Why do sons write books about their fathers? Perhaps it’s because they feel a need to figure out the guy who sired their existence. If they’re like Marvin Olasky, the eminent public intellectual who edits World magazine, the act of writing promises to make someone distant and mysterious “come alive.” Maybe writing is also a way to give — or accept — forgiveness for conflicts that long have gone unresolved.
In Lament for a Father (P&R Publishing, 2021), Olasky departs from his usual principled detachment and public policy style. Instead, he expresses the grief that he experienced growing up (and expects that others have done, also) with a father who was cold and unresponsive. Even in adulthood, when his father was dying of cancer, Olasky reports that he could not get far into a father/son discussion. He now wishes he had tried harder, and urges other adult children, “Don’t take no for a final answer.”
It’s challenging to have a famous father. And many sons, especially, feel the pain of not measuring up. Occasionally one, like John Eisenhower, who wrote intelligent and revealing accounts of his father, Ike, the General and President, doesn’t let his own ego get in his way. Others shrink into disappointment.
The problem for Marvin Olasky was different. His father, surely in his own eyes, was a failure.
A Jewish Immigrant’s Son
Eli Olasky was the son of a Jewish immigrant who had been brutalized by the Cossacks in Eastern Europe before making his way to America and, then, growing a modest business selling mattresses near Boston. Young, eager Eli grew up very Jewish; indeed, he was a serious achiever in Judaic studies.
He served in the Army in Europe in World War II (which he would not talk about), got into Harvard and did quite well there. Unfortunately, he also lost his faith in that great secular university. The loss blighted his future. His professional tragedy was that the only field in which he could prosper — Judaic studies — was one from which he emotionally was alienated. As his son came to understand, his life thereafter was stunted and embittered.
An Unlikely Convert
Marvin’s mother, meanwhile, longed for the hopes she saw in Eli in his youth. Thus, she was persistently disappointed. That left son Marvin largely to himself. As a college student he became the kind of reflexive left-winger that flourished in the ‘60s. At the University of Michigan, by 1973, he was “a graduate school communist, winning compliments from professors who relished my Marxist analyses.”
But then, in one of the strangest conversion experiences imaginable, Marvin, the student of Russian philosophy, picked up a copy of Vladimir Lenin’s essay, “Socialism and Religion,” and got lost in it. Instead of cheering Lenin on, though, he found himself meditating for a change about faith, not Marx. And he was perplexed. Sometime later, he picked up a copy of the New Testament — in Russian! — and read it, a Russian/English dictionary at hand. Such was the unlikely making of a convert.
Marvin Olasky in years thereafter became a spirited exponent of the goodness of God and the promise of redemption through Jesus Christ. His books have informed and inspired a couple of generations now.
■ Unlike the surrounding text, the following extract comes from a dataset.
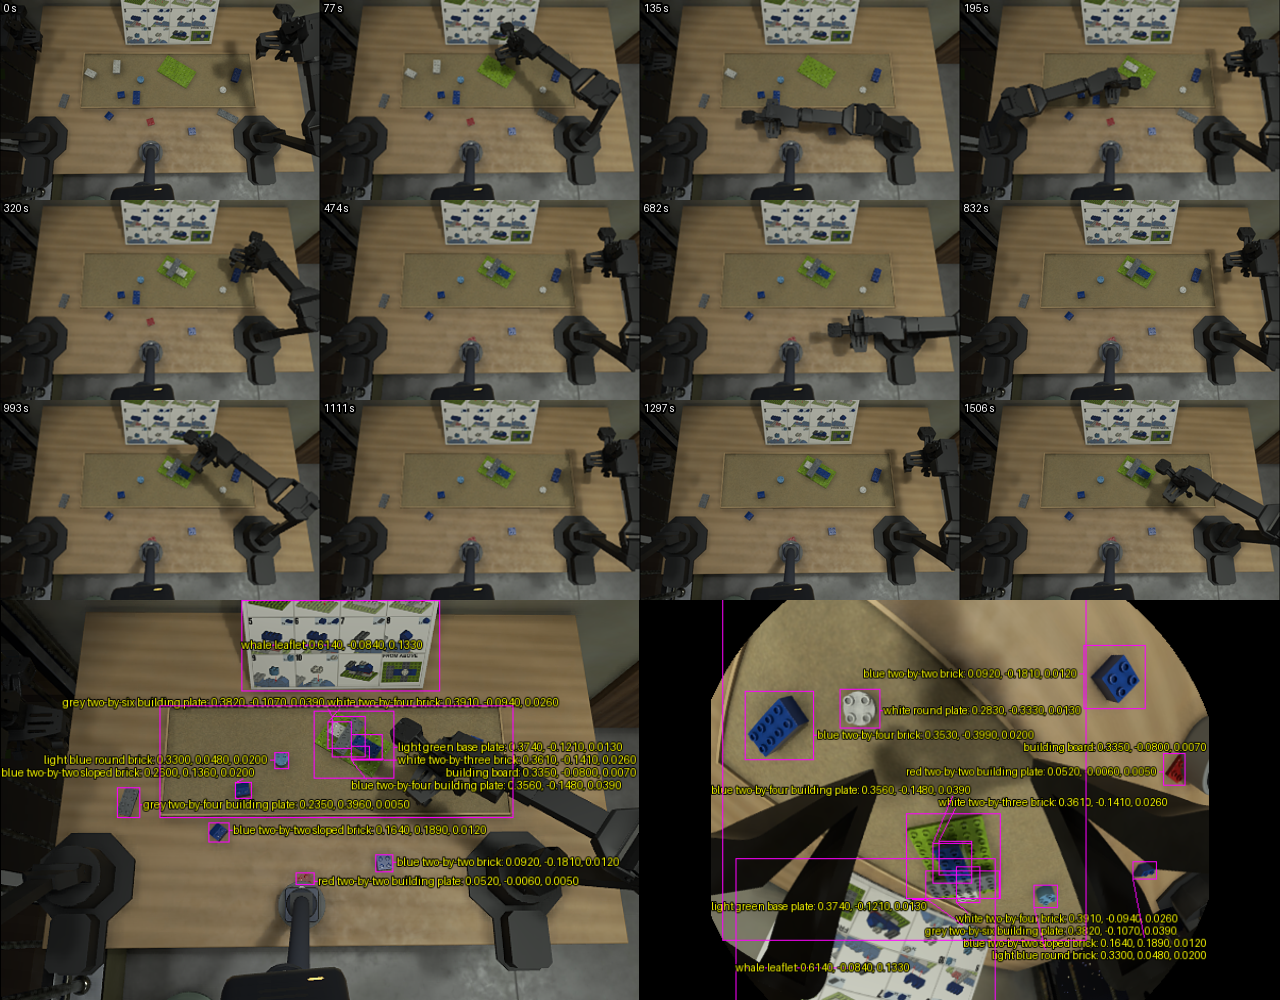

His ideas, among other things, have helped political leaders think through such tough topics as how to make Christ’s preference for the poor a reality in ways that help, rather than addict, the recipients of government concern.
So, now he turns back to his own life, and to his father’s. He does not spare himself from analysis. “Scapegoating is an occupational hazard for writers of family history,” he warns in Lament. “It’s easy to blame parents. I understand more about my father, now that I know about his experiences. … I understand my mother now.”
It turned out, for example, that the taciturn father who would not talk about his service in World War II had witnessed the liberation of the concentration camps. For a Jew it was especially horrible. He may have wanted to spare his son an account of that experience.
Why, Marvin asks himself now, “did I have so little interest in seeing my parents not primarily as people to meet my needs (or not) but as individuals with their own struggles?”
One of those struggles for his father, he concludes, was to keep from infecting his children with what had become for himself the “virus of pessimism.” He also wanted them to have the freedom in their lives that he felt had withered away in his own. “I belatedly thank him for that,” says Marvin.
“He was wounded, as was my mother, as was her father, as were the Cossacks, as is everyone. But no wound is too deep for Christ to heal.”
Marvin Olasky is not the only son to find ultimate fulfillment in a Heavenly Father.